Assim como vc, nutro um respeito e admiração incondicionais pelos meus pais, em especial, pelo Ademar. Por várias vezes, vejo em mim muitas coisas dele, como o amor pelos meus sobrinhos (por consequência, netos dele), a reflexão detida diante de certas situações, sua precaução e sua desconfiança. Em outras passagens, sou o extremo oposto dele: sua paciência, sua obstinação e sua polidez "financeira" (pensa, o que, Ademar é munheca!..rs). No entanto, entre tantos pontos e contrapontos, não há como deixar de amá-lo e respeitá-lo por sua trajetória de vida e por tudo que construiu. Sinto-me frustrada por não ter alcançado (ainda) o meu objetivo profissional, mas tenho certeza de que ele se orgulha pessoalmente da filha que tem. Afinal, assim como vc, sou quase um rascunho dele e os rascunhos visam a tornar melhor a obra final.
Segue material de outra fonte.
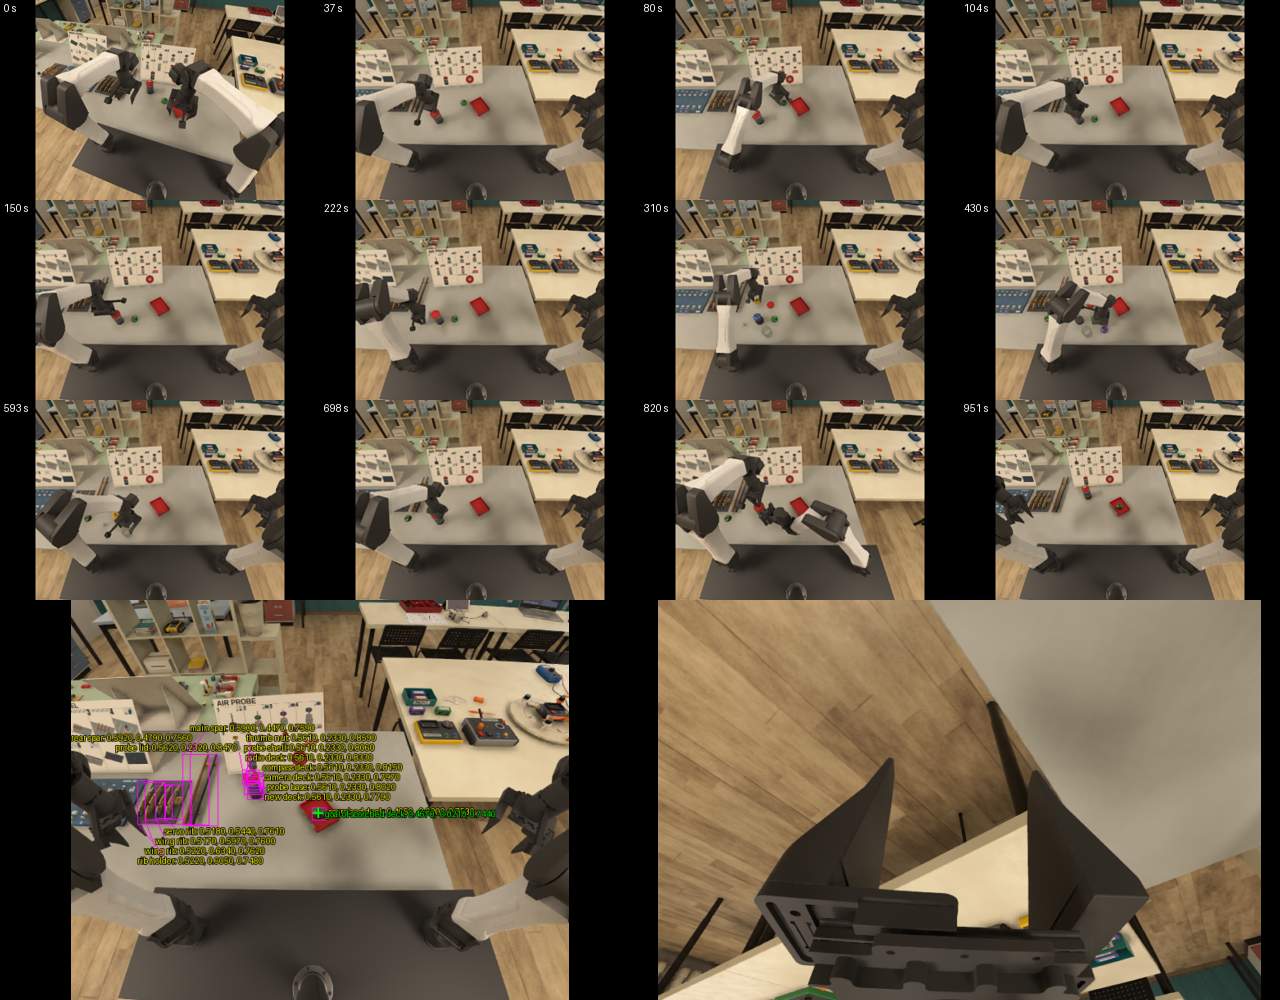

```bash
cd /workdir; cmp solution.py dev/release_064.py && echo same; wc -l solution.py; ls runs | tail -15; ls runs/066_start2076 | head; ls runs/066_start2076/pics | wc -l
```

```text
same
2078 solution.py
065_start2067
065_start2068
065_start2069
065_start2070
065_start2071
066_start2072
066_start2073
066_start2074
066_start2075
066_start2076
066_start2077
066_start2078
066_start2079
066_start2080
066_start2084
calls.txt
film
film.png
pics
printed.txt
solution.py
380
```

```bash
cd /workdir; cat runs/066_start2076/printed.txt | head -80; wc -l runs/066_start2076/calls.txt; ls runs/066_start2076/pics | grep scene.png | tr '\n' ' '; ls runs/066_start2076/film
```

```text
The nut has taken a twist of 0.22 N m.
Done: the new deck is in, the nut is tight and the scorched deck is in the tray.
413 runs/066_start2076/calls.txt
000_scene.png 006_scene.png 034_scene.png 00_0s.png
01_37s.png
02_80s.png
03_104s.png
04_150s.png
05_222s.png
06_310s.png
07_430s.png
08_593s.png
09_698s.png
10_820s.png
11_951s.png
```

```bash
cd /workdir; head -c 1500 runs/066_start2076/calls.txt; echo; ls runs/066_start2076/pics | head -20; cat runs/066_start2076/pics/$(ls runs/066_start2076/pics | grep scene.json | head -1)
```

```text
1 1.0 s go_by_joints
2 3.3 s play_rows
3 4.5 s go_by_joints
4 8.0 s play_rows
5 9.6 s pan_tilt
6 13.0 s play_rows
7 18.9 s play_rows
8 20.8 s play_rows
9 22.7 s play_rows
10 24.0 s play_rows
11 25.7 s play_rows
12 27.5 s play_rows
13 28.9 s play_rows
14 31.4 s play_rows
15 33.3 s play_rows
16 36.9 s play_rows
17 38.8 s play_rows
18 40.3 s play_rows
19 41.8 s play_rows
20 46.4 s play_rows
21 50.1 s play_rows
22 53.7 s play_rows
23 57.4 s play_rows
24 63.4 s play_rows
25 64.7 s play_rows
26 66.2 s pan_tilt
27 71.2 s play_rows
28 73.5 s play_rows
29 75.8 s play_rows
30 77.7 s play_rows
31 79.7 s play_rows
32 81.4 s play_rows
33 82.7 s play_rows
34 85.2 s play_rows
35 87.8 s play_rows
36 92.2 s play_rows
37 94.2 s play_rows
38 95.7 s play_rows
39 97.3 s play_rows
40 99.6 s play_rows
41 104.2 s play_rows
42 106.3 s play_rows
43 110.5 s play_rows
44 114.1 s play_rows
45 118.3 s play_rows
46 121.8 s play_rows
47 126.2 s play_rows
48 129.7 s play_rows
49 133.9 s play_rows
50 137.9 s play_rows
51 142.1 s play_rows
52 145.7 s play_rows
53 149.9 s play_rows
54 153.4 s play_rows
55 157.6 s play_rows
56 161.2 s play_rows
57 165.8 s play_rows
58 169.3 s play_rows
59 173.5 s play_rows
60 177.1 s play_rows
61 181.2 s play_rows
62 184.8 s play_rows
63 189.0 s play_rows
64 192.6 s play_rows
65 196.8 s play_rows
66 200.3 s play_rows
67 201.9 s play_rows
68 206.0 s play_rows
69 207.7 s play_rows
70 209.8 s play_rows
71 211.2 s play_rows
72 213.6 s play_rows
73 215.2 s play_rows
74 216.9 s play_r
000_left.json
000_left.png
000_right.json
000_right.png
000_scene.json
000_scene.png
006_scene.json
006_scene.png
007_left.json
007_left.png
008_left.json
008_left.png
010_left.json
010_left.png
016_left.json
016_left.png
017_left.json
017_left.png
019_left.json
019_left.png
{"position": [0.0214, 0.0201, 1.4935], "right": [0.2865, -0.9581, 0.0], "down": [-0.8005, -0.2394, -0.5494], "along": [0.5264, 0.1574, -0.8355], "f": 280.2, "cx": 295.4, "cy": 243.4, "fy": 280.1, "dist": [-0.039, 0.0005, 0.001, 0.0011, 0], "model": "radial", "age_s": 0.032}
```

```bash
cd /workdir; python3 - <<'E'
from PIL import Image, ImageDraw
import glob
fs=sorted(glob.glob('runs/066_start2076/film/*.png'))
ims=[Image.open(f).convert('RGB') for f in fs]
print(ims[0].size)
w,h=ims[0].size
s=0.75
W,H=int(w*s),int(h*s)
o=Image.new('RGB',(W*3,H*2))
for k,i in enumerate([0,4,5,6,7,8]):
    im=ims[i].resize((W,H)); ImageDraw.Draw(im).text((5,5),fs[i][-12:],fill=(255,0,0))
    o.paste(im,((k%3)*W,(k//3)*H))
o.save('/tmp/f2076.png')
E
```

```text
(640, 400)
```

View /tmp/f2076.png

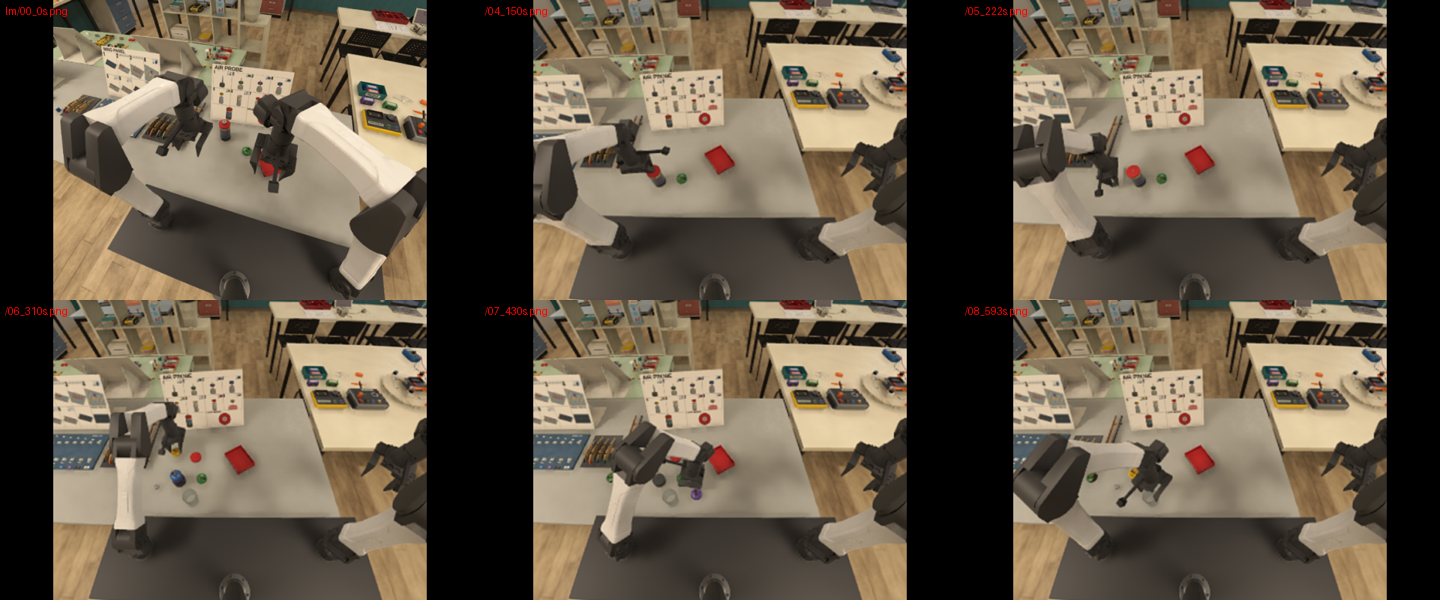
Que você passe sua vida a limpo e descubra o quanto do seu pai há em você.
Abraços afetuosos e cheios de respeito,
Joyce

Patrícia Bracale disse...

Olha, é um privilégio ser orfão aos 60, gostaria muito mesmo que meus filhos tivessem avôs e avós.
Saudades do corpo, vontade de saber mais da alma, mas a certeza que unidos em espírito.
O amor nos leva.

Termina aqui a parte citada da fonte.